Strike Water and Decoction Calculations
The last handy dandy things I will touch on about being deliberate with mash thickness is easily estimating strike water temperature (mash water temperature mixed with malt to provide the blended mash temperature) and decoction volumes. Because mash thickness is the ratio of water weight-to-malt weight, the strike water calculation is easy to show in °C and °F. The three variables required to calculate strike water temperature are: Mash thickness, malt temperature, and target mash temperature. For those engineering-minded readers, the specific heats of malt and water are in the condensed energy balances below and appear as 0.38 or the ratio of the specific heat of malt divided by the specific heat of water. In this example, we will use 3 for the mash thickness, 20 °C (68 °F) as our malt temperature, and 65 °C (149 °F) for our target mash temperature.
Strike Water Temp (°C) = 0.38 x [(Target Mash Temp – Malt Temp) ÷ Mash Thickness] + Target Mash Temp
so
Strike Water Temp (°C) = 0.38 x [(65 °C – 20 °C) ÷ 3] + 65 °C = 70.7 °C
Or in Imperial calculations:
Strike Water Temp (°F) = 0.38 x [(149 °F – 68 °F) ÷ 3] + 149 °F = 159.3 °F
When performing decoction mashes, we need to be able to calculate the volume of mash to boil to provide enough energy to heat the portion of the mash not boiled (known as the “rest mash”). Strictly speaking, we don’t need to know mash thickness for this calculation, but being able to estimate the mash volume sure makes things easy.
The five things we need for decoction calculations are: Mash thickness, total grist weight in mash, mash temperature before the decoction, desired mash temperature after the decoction is added back to the rest mash, and the temperature of the boiled mash when it is added to the rest mash. This math has been simplified by assuming that the portion removed for boiling and the rest mash have the same specific heat.
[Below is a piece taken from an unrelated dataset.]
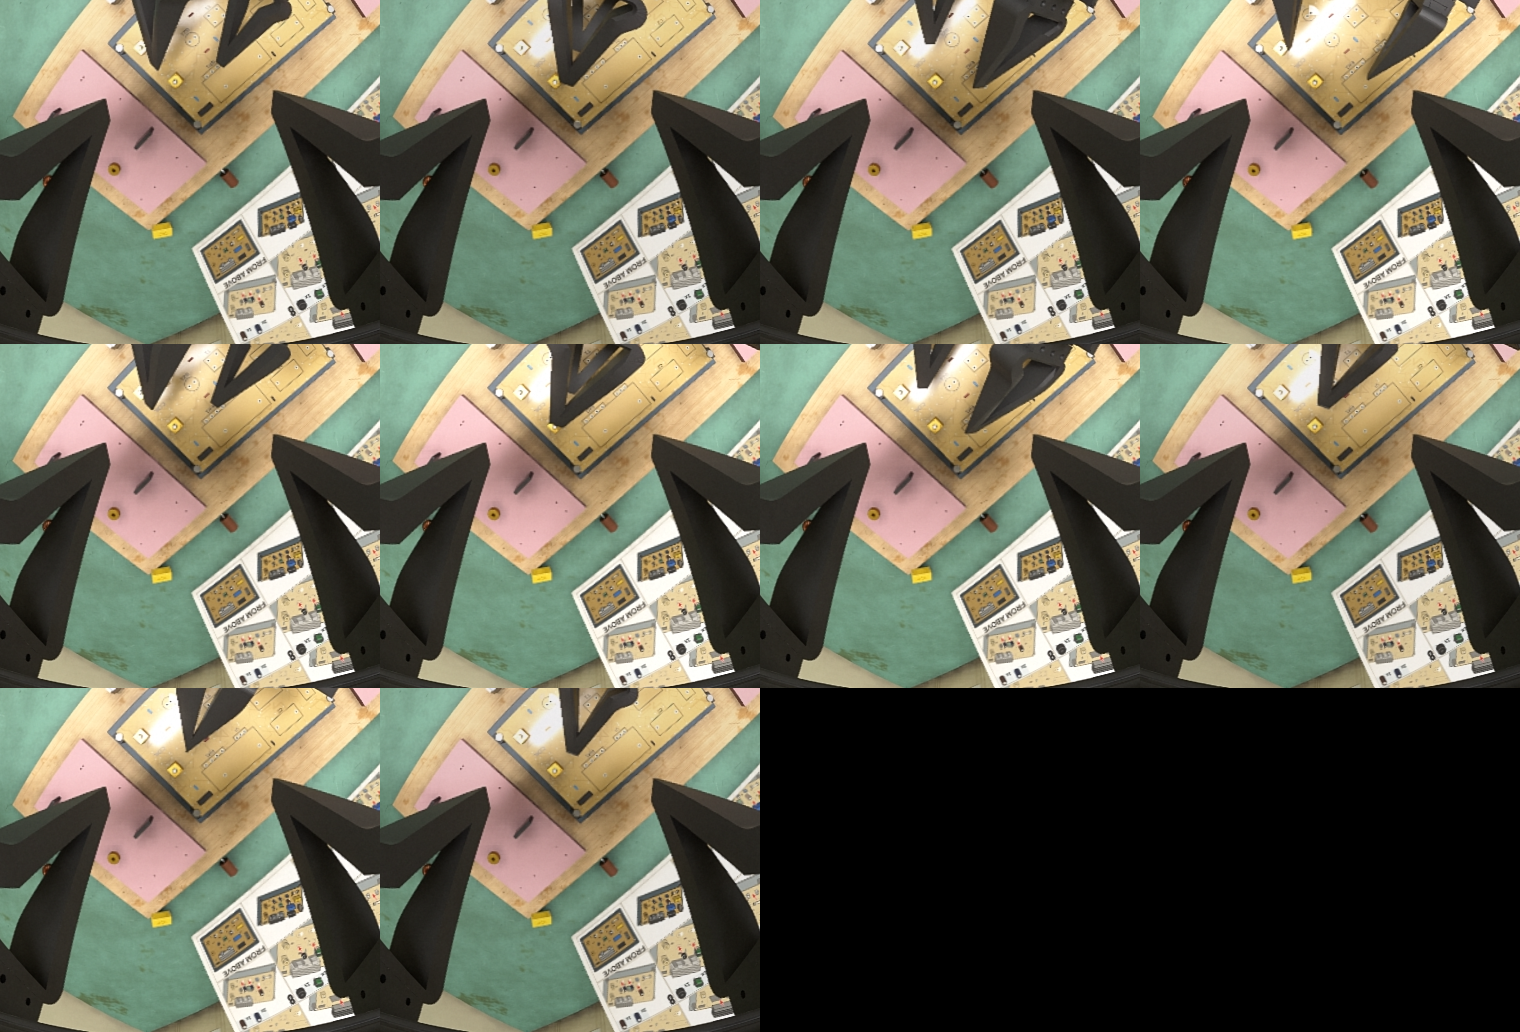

Assumed in the example that follows are mash thickness of 3, total grist weight of 3.8 kg (7.6 lbs.), pre-decoction mash temperature of 65 °C (149 °F), post-decoction mash temperature of 70 °C (158 °C), and boiled mash temperature of 95 °C (203 °F) because things take time and the mash cools once the boil stops. Spoiler alert, this calculation is metric because the grist volume calculation is metric and converting this into an English version requires too many conversions. If you want to convert liters to gallons or quarts, this must be done after the decoction calculation.
Decoction Volume (L) = (Mash Thickness + 0.7) x Grist Weight x [(Post-Decoction Target – Pre-Decoction Temp.) ÷ (Post-Boil Mash Temp. – Pre-Decoction Temp.)]
so
Decoction Volume (liters) = [(3 + 0.7) x 3.8 kg] x [(70 °C – 65 °C) ÷ (98 °C – 65 °C)] = 2.13 L
Closing Thoughts
There is more than what initially meets the eye with mash thickness. It’s not as crucial as dough hydration, but not something to dismiss as trivial. Whether you are looking for a way to tweak mash enzyme activity, understand a bit more about brewing calculations surrounding mash and sparge water needs, determine mash volume, calculate strike water temperature, or figure out how much mash to boil for a decoction, mash thickness is a vital part of the conversation.